Background information
- Also known as: Trap Them + Kill Them, 77+K7
- Origin: Salem, New Hampshire, United States
- Genres: Grindcore; crust punk; metalcore; hardcore punk;
- Years active: 2001–2017
- Labels: Prosthetic, Southern Lord, Trash Art!, Deathwish
- Past members: Ryan McKenney Brian Izzi Brad Fickeisen Galen Baudhuin Stephen LaCour Mike Justian Mike Sharp Scott DeFusco Nat Coghlan Chris Maggio
- Website: http://www.trapthem.net

= Trap Them =

American hardcore punk band

Trap Them was an American hardcore punk band formed in Salem, New Hampshire in 2001. They released five studio albums and five EPs, including a split EP with Extreme Noise Terror.

== History ==
Trap Them began in 2001 as a side-project for Ryan McKenney, who was the vocalist of Backstabbers Incorporated, and Brian Izzi, briefly a second guitarist for Backstabbers Incorporated and consistent member of December Wolves. The pair met as employees of Newbury Comics in Salem, New Hampshire. They took the band's name from a 1977 film by Joe D'Amato called Trap Them And Kill Them, known also as Emanuelle E Gli Ultimi Cannibali and Emanuelle and the Last Cannibals. They recorded and self-released an MCD as Trap Them and Kill Them. Both departed Backstabbers Incorporated in 2008 and Trap Them became their full-time project.

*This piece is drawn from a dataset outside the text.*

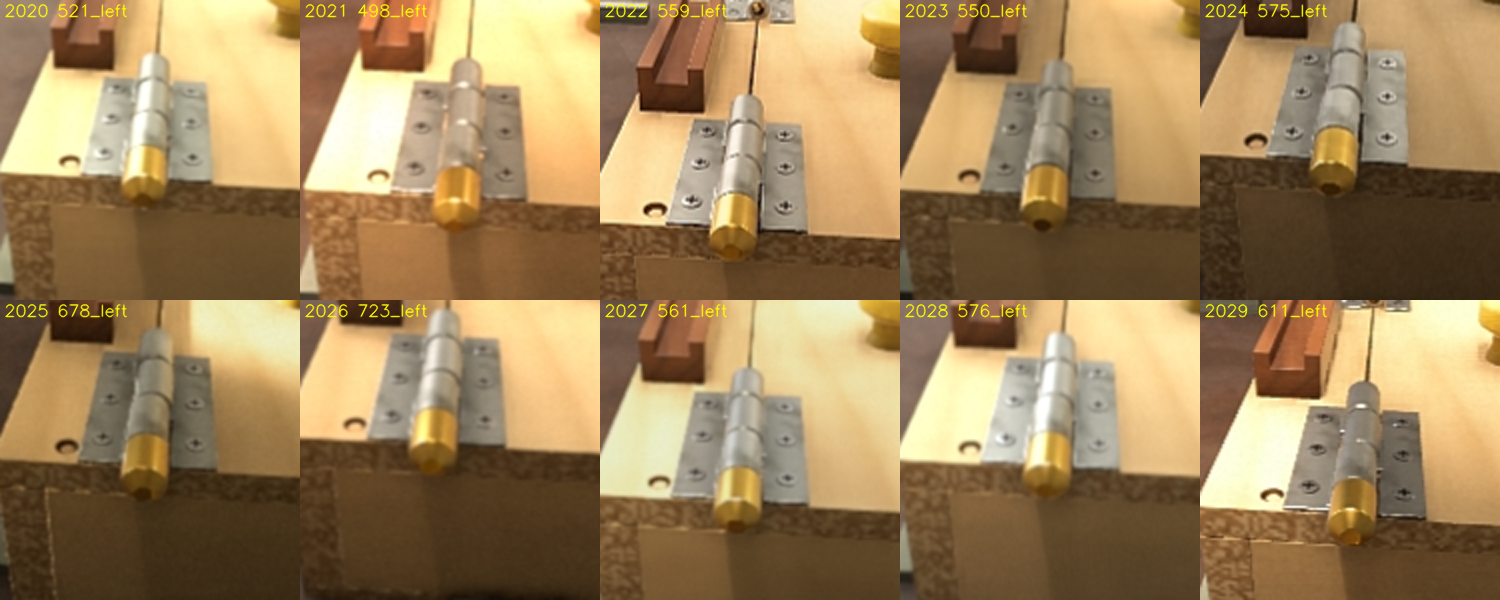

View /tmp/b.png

On April 3, 200, they released their debut album, Sleepwell Deconstructor. They toured Europe in early 2008 with the Ocean and Rotten Sound.

Trap Them recorded a split EP with crust punk band Extreme Noise Terror and toured the U.S. with Napalm Death. Their second album, Seizures in Barren Praise, was released in November 2008. In May 2009, the band played on the annual Maryland Deathfest music festival in Baltimore, Maryland. The band toured the US with Victims and Black Breath in May and June 2009, and Skeletonwitch and Saviours in mid-July.

In 2010, the band released the EP Filth Rations as a limited cassette release restricted to fifty copies available at their appearance at the Scion Rock Festival. The EP was later released on Southern Lord Records on 12" vinyl featuring an etching on the B-side by artist Justin Bartlett, who also drew the main cover.

In late 2010, it was announced that in March 2011 the band would release their third full-length, Darker Handcraft, through Prosthetic Records, their first for the label since signing in mid-2009.
In April 2011, the band toured Europe to promote the album as main support for Rotten Sound.

On April 7, 2014, the band completed work on their following album, Blissfucker, released on June 10, 2014. It was the first album to feature bassist Galen Baudhuin (Infera Bruo) and drummer Brad Fickeisen (No Salvation, ex-The Red Chord).

Crown Feral, the band's fifth and final studio album, was released on September 23, 2016, via Prosthetic Records. The album was recorded with producer Kurt Ballou at the God City recording studio and featured artwork from artist Mattias Frisk.

The band performed their final three shows in November in New York City, Montreal and Boston before disbanding.

== Musical style and influences ==
Trap Them's music has been categorised as grindcore, crust punk, hardcore punk and metalcore. The band make heavy use of the Boss HM-2 guitar pedal, which creates a distinctive guitar tone that was first popularised by Swedish death metal bands. Metal Injection writer Christopher described their sound as Luedtke "Bringing a hardcore/punk, d-beat, and grind attitude with death metal riffs ala Grave".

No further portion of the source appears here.